Business Context
VideoPro, a leading video editing software provider with over 1 million active users, aims to integrate AI-driven features that enhance user creativity and efficiency. The goal is to build a multimodal large language model (LLM) that can understand user commands in natural language and interact with video content in real-time, enabling seamless editing workflows.
Dataset
| Feature Group | Count | Examples |
|---|
| Video Metadata | 10 | duration, resolution, frame_rate, codec |
| User Commands | 5 | 'Trim video', 'Add filter', 'Speed up', 'Add text overlay' |
| Video Content | 50K | frames, audio segments, color histograms, scene descriptors |
| User Interaction | 15 | click events, time spent on each tool, undo actions |
- Size: 50K video clips, each with 100 frames, 4 audio channels, and user interaction logs
- Target: Multimodal output based on user commands (e.g., video edits, effects)
- Class balance: Varied; some commands are more frequent than others (e.g., 'Trim video' is used 40% of the time, while 'Add text overlay' is used 10% of the time)

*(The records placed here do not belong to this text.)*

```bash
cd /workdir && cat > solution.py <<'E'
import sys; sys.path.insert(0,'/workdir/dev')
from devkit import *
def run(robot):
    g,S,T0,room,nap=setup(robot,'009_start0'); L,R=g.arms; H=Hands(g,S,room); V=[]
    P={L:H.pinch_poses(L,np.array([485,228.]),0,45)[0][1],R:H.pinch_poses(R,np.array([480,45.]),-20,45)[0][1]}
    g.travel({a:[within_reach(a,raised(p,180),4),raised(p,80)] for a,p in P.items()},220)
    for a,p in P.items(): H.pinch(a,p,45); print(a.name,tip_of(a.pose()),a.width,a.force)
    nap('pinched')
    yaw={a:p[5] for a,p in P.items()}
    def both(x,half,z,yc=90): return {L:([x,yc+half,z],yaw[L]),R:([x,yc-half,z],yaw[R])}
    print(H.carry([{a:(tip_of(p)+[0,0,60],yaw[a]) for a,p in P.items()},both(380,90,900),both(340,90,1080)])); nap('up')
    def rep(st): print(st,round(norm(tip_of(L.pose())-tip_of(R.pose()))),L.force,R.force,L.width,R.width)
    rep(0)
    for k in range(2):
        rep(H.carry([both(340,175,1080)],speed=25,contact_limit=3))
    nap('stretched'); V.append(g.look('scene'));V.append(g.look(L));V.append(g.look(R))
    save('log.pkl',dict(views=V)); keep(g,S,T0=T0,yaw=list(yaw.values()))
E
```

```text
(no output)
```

- Missing data: 5% of user commands missing for new users; 10% of video frames may be corrupted in legacy videos
Requirements
- Develop and train a multimodal LLM to process and generate video editing commands.
- Achieve an accuracy of 85% in command interpretation and execution.
- Ensure the model can process inputs with minimal latency (under 200ms).
- Implement a mechanism for real-time user feedback to improve model performance.
Constraints
- The model must be capable of real-time inference to support user interactions without noticeable delays.
- It should handle various video formats and resolutions, ensuring broad compatibility.
- The model should be easily interpretable for debugging and user feedback purposes.